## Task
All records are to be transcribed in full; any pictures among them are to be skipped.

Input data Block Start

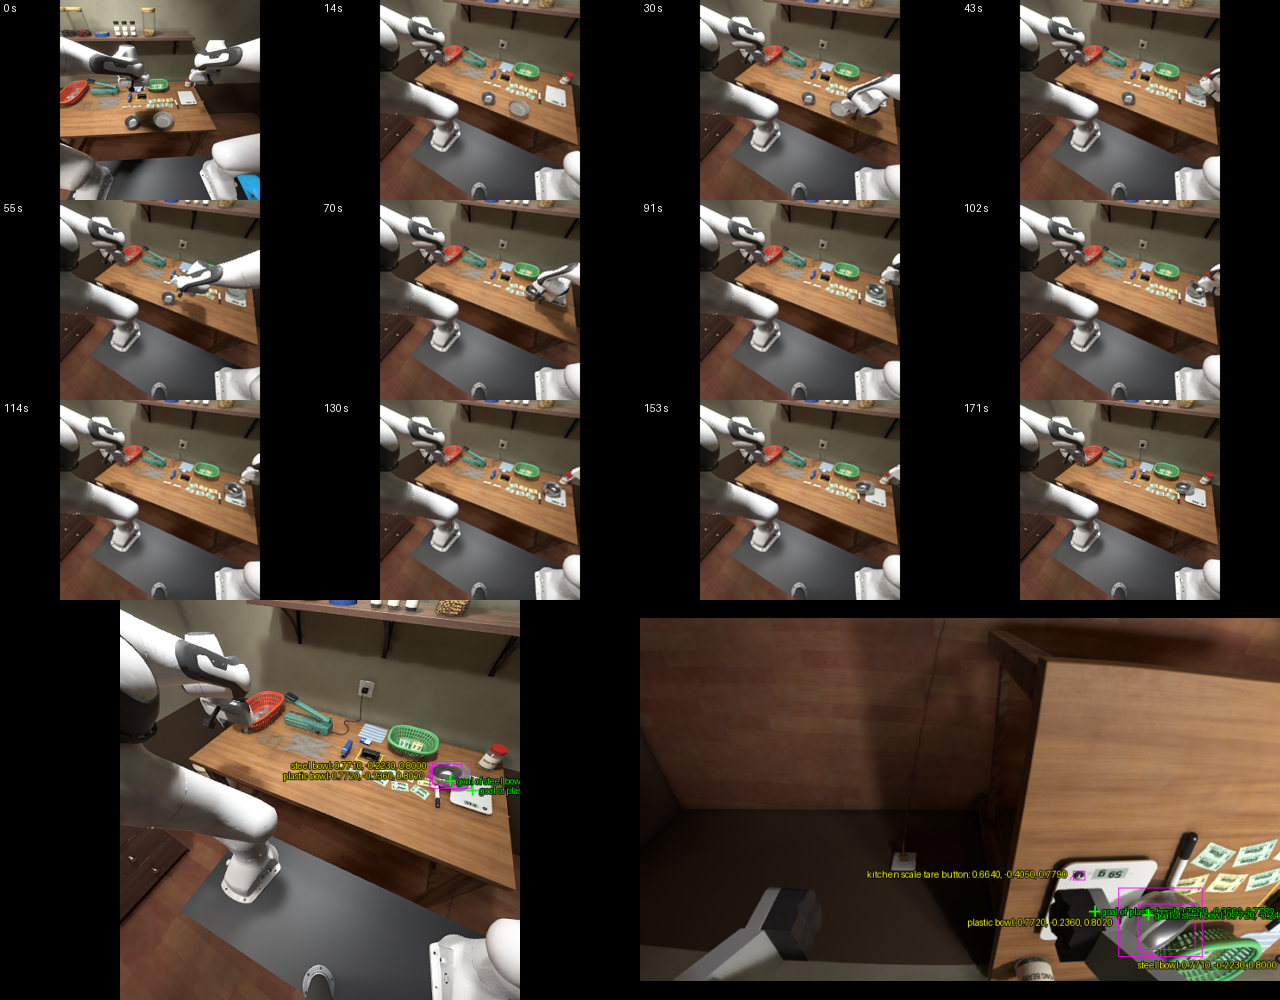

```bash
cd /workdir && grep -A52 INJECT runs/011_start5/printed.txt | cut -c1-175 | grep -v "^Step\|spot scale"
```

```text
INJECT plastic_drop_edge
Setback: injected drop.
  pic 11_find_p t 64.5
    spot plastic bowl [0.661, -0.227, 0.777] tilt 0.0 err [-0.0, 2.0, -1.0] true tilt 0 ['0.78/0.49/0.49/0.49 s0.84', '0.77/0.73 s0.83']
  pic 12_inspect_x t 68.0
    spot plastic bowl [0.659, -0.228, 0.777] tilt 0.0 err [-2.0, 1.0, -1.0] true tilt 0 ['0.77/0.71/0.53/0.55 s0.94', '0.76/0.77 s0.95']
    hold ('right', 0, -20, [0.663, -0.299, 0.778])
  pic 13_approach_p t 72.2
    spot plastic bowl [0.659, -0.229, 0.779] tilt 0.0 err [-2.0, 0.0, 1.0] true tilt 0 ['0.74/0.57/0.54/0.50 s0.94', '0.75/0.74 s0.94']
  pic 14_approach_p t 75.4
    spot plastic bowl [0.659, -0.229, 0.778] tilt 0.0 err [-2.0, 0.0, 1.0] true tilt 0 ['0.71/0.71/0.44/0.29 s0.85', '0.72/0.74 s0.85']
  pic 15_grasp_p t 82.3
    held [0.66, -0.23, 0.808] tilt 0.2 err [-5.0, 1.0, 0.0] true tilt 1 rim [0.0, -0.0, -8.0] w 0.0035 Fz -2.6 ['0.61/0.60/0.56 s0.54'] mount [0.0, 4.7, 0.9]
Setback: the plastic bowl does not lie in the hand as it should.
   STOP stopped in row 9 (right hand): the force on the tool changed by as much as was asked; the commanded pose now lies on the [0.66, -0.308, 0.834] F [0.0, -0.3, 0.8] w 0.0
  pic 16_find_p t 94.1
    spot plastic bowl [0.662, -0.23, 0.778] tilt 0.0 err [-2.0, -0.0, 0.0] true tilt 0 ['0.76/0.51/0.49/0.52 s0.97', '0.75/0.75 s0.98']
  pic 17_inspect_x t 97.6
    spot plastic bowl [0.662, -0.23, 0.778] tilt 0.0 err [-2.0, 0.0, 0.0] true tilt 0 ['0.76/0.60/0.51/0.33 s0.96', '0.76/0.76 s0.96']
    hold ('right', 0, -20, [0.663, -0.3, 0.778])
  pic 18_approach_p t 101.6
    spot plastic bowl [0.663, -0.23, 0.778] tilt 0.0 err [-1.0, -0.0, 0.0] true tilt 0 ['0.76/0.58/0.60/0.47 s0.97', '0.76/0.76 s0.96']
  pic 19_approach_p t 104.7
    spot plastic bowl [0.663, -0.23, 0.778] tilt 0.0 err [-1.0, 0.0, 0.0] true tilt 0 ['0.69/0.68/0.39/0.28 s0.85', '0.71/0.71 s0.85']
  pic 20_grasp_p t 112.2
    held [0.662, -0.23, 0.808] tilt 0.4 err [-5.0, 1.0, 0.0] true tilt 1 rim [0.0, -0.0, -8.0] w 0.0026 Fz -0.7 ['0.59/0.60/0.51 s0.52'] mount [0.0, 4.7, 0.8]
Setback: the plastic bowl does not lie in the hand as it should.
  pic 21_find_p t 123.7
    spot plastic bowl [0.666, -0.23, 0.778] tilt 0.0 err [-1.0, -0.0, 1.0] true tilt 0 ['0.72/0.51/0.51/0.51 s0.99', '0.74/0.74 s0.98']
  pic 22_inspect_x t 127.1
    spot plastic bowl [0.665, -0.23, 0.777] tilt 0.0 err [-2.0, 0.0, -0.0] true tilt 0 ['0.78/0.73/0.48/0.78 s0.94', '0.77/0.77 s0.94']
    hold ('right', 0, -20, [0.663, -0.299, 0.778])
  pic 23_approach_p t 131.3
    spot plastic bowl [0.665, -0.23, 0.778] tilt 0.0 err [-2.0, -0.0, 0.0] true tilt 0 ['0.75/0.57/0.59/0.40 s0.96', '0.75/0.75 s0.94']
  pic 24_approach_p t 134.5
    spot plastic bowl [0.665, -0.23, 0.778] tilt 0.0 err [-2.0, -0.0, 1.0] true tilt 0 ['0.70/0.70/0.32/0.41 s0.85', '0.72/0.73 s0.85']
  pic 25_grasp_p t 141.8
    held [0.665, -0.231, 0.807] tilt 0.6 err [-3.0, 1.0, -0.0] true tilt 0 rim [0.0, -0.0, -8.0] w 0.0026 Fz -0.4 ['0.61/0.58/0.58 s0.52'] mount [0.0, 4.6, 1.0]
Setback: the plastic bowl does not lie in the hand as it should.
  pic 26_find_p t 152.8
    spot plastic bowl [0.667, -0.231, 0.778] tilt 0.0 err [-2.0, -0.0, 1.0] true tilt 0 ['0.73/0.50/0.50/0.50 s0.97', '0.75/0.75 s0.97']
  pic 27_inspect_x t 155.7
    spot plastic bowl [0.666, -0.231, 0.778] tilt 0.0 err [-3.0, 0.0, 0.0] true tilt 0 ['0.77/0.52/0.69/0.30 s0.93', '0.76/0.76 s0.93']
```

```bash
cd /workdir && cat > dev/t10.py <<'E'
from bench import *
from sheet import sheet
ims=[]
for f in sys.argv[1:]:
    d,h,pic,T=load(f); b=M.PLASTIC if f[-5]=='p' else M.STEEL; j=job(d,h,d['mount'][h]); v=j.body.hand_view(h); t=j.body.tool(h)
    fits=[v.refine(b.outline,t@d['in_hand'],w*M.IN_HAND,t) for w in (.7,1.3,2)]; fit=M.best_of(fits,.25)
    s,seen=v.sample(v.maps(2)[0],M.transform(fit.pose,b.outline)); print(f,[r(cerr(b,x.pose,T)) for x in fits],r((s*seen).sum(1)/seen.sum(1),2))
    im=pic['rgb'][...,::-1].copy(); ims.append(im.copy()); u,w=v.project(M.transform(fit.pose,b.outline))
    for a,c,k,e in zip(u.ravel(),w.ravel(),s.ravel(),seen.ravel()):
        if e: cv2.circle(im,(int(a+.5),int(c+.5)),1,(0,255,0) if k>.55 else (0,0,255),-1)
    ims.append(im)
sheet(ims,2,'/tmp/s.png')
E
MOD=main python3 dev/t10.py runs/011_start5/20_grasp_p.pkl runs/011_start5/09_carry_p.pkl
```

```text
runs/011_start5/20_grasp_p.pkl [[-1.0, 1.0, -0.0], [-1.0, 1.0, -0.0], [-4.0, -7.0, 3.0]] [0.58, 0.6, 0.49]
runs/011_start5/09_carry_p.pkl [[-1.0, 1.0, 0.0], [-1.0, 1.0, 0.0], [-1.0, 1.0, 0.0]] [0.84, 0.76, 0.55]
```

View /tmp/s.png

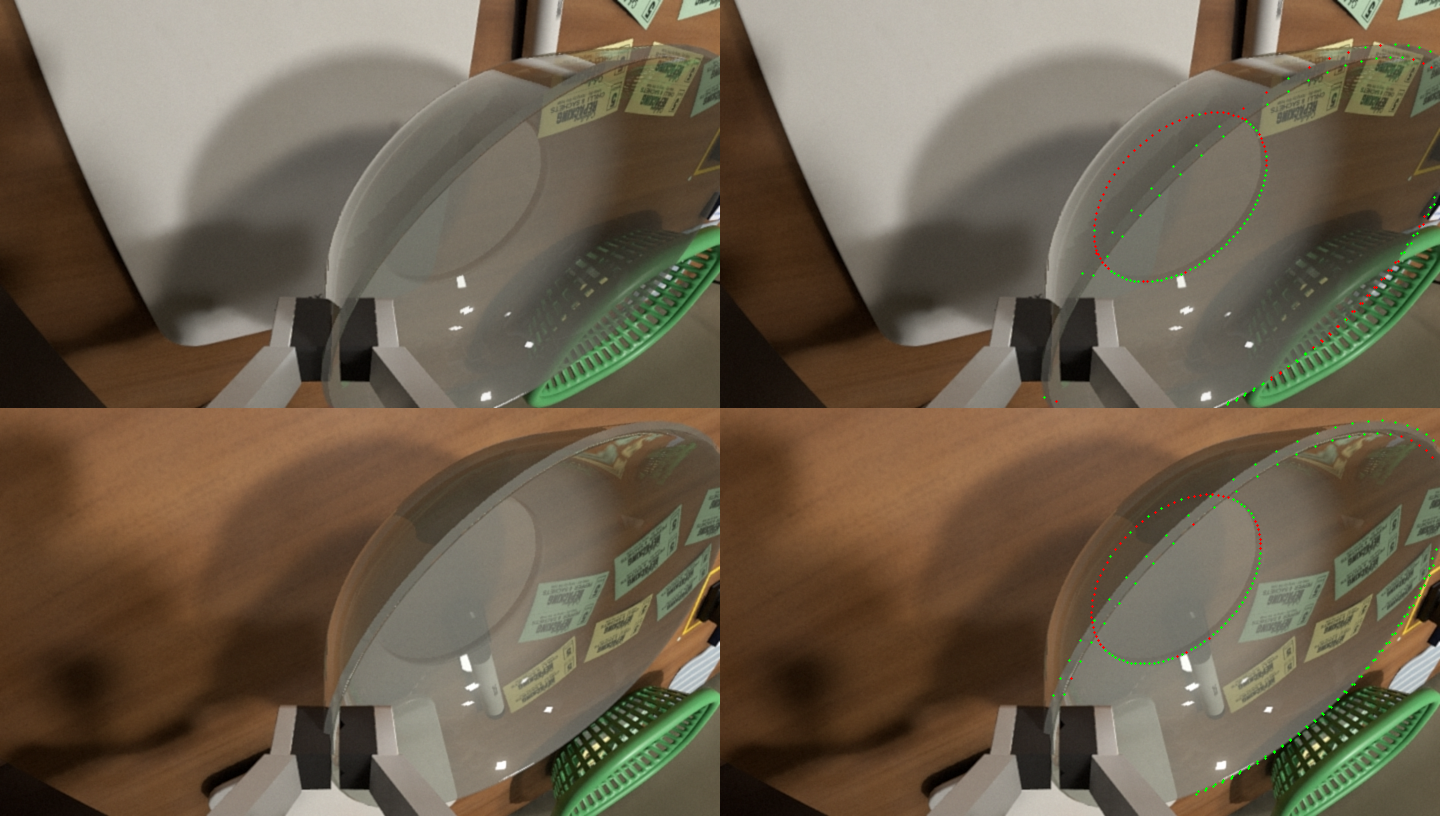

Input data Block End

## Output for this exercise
```bash
cd /workdir && grep -A52 INJECT runs/011_start5/printed.txt | cut -c1-175 | grep -v "^Step\|spot scale"
```

```text
INJECT plastic_drop_edge
Setback: injected drop.
  pic 11_find_p t 64.5
    spot plastic bowl [0.661, -0.227, 0.777] tilt 0.0 err [-0.0, 2.0, -1.0] true tilt 0 ['0.78/0.49/0.49/0.49 s0.84', '0.77/0.73 s0.83']
  pic 12_inspect_x t 68.0
    spot plastic bowl [0.659, -0.228, 0.777] tilt 0.0 err [-2.0, 1.0, -1.0] true tilt 0 ['0.77/0.71/0.53/0.55 s0.94', '0.76/0.77 s0.95']
    hold ('right', 0, -20, [0.663, -0.299, 0.778])
  pic 13_approach_p t 72.2
    spot plastic bowl [0.659, -0.229, 0.779] tilt 0.0 err [-2.0, 0.0, 1.0] true tilt 0 ['0.74/0.57/0.54/0.50 s0.94', '0.75/0.74 s0.94']
  pic 14_approach_p t 75.4
    spot plastic bowl [0.659, -0.229, 0.778] tilt 0.0 err [-2.0, 0.0, 1.0] true tilt 0 ['0.71/0.71/0.44/0.29 s0.85', '0.72/0.74 s0.85']
  pic 15_grasp_p t 82.3
    held [0.66, -0.23, 0.808] tilt 0.2 err [-5.0, 1.0, 0.0] true tilt 1 rim [0.0, -0.0, -8.0] w 0.0035 Fz -2.6 ['0.61/0.60/0.56 s0.54'] mount [0.0, 4.7, 0.9]
Setback: the plastic bowl does not lie in the hand as it should.
   STOP stopped in row 9 (right hand): the force on the tool changed by as much as was asked; the commanded pose now lies on the [0.66, -0.308, 0.834] F [0.0, -0.3, 0.8] w 0.0
  pic 16_find_p t 94.1
    spot plastic bowl [0.662, -0.23, 0.778] tilt 0.0 err [-2.0, -0.0, 0.0] true tilt 0 ['0.76/0.51/0.49/0.52 s0.97', '0.75/0.75 s0.98']
  pic 17_inspect_x t 97.6
    spot plastic bowl [0.662, -0.23, 0.778] tilt 0.0 err [-2.0, 0.0, 0.0] true tilt 0 ['0.76/0.60/0.51/0.33 s0.96', '0.76/0.76 s0.96']
    hold ('right', 0, -20, [0.663, -0.3, 0.778])
  pic 18_approach_p t 101.6
    spot plastic bowl [0.663, -0.23, 0.778] tilt 0.0 err [-1.0, -0.0, 0.0] true tilt 0 ['0.76/0.58/0.60/0.47 s0.97', '0.76/0.76 s0.96']
  pic 19_approach_p t 104.7
    spot plastic bowl [0.663, -0.23, 0.778] tilt 0.0 err [-1.0, 0.0, 0.0] true tilt 0 ['0.69/0.68/0.39/0.28 s0.85', '0.71/0.71 s0.85']
  pic 20_grasp_p t 112.2
    held [0.662, -0.23, 0.808] tilt 0.4 err [-5.0, 1.0, 0.0] true tilt 1 rim [0.0, -0.0, -8.0] w 0.0026 Fz -0.7 ['0.59/0.60/0.51 s0.52'] mount [0.0, 4.7, 0.8]
Setback: the plastic bowl does not lie in the hand as it should.
  pic 21_find_p t 123.7
    spot plastic bowl [0.666, -0.23, 0.778] tilt 0.0 err [-1.0, -0.0, 1.0] true tilt 0 ['0.72/0.51/0.51/0.51 s0.99', '0.74/0.74 s0.98']
  pic 22_inspect_x t 127.1
    spot plastic bowl [0.665, -0.23, 0.777] tilt 0.0 err [-2.0, 0.0, -0.0] true tilt 0 ['0.78/0.73/0.48/0.78 s0.94', '0.77/0.77 s0.94']
    hold ('right', 0, -20, [0.663, -0.299, 0.778])
  pic 23_approach_p t 131.3
    spot plastic bowl [0.665, -0.23, 0.778] tilt 0.0 err [-2.0, -0.0, 0.0] true tilt 0 ['0.75/0.57/0.59/0.40 s0.96', '0.75/0.75 s0.94']
  pic 24_approach_p t 134.5
    spot plastic bowl [0.665, -0.23, 0.778] tilt 0.0 err [-2.0, -0.0, 1.0] true tilt 0 ['0.70/0.70/0.32/0.41 s0.85', '0.72/0.73 s0.85']
  pic 25_grasp_p t 141.8
    held [0.665, -0.231, 0.807] tilt 0.6 err [-3.0, 1.0, -0.0] true tilt 0 rim [0.0, -0.0, -8.0] w 0.0026 Fz -0.4 ['0.61/0.58/0.58 s0.52'] mount [0.0, 4.6, 1.0]
Setback: the plastic bowl does not lie in the hand as it should.
  pic 26_find_p t 152.8
    spot plastic bowl [0.667, -0.231, 0.778] tilt 0.0 err [-2.0, -0.0, 1.0] true tilt 0 ['0.73/0.50/0.50/0.50 s0.97', '0.75/0.75 s0.97']
  pic 27_inspect_x t 155.7
    spot plastic bowl [0.666, -0.231, 0.778] tilt 0.0 err [-3.0, 0.0, 0.0] true tilt 0 ['0.77/0.52/0.69/0.30 s0.93', '0.76/0.76 s0.93']
```

```bash
cd /workdir && cat > dev/t10.py <<'E'
from bench import *
from sheet import sheet
ims=[]
for f in sys.argv[1:]:
    d,h,pic,T=load(f); b=M.PLASTIC if f[-5]=='p' else M.STEEL; j=job(d,h,d['mount'][h]); v=j.body.hand_view(h); t=j.body.tool(h)
    fits=[v.refine(b.outline,t@d['in_hand'],w*M.IN_HAND,t) for w in (.7,1.3,2)]; fit=M.best_of(fits,.25)
    s,seen=v.sample(v.maps(2)[0],M.transform(fit.pose,b.outline)); print(f,[r(cerr(b,x.pose,T)) for x in fits],r((s*seen).sum(1)/seen.sum(1),2))
    im=pic['rgb'][...,::-1].copy(); ims.append(im.copy()); u,w=v.project(M.transform(fit.pose,b.outline))
    for a,c,k,e in zip(u.ravel(),w.ravel(),s.ravel(),seen.ravel()):
        if e: cv2.circle(im,(int(a+.5),int(c+.5)),1,(0,255,0) if k>.55 else (0,0,255),-1)
    ims.append(im)
sheet(ims,2,'/tmp/s.png')
E
MOD=main python3 dev/t10.py runs/011_start5/20_grasp_p.pkl runs/011_start5/09_carry_p.pkl
```

```text
runs/011_start5/20_grasp_p.pkl [[-1.0, 1.0, -0.0], [-1.0, 1.0, -0.0], [-4.0, -7.0, 3.0]] [0.58, 0.6, 0.49]
runs/011_start5/09_carry_p.pkl [[-1.0, 1.0, 0.0], [-1.0, 1.0, 0.0], [-1.0, 1.0, 0.0]] [0.84, 0.76, 0.55]
```

View /tmp/s.png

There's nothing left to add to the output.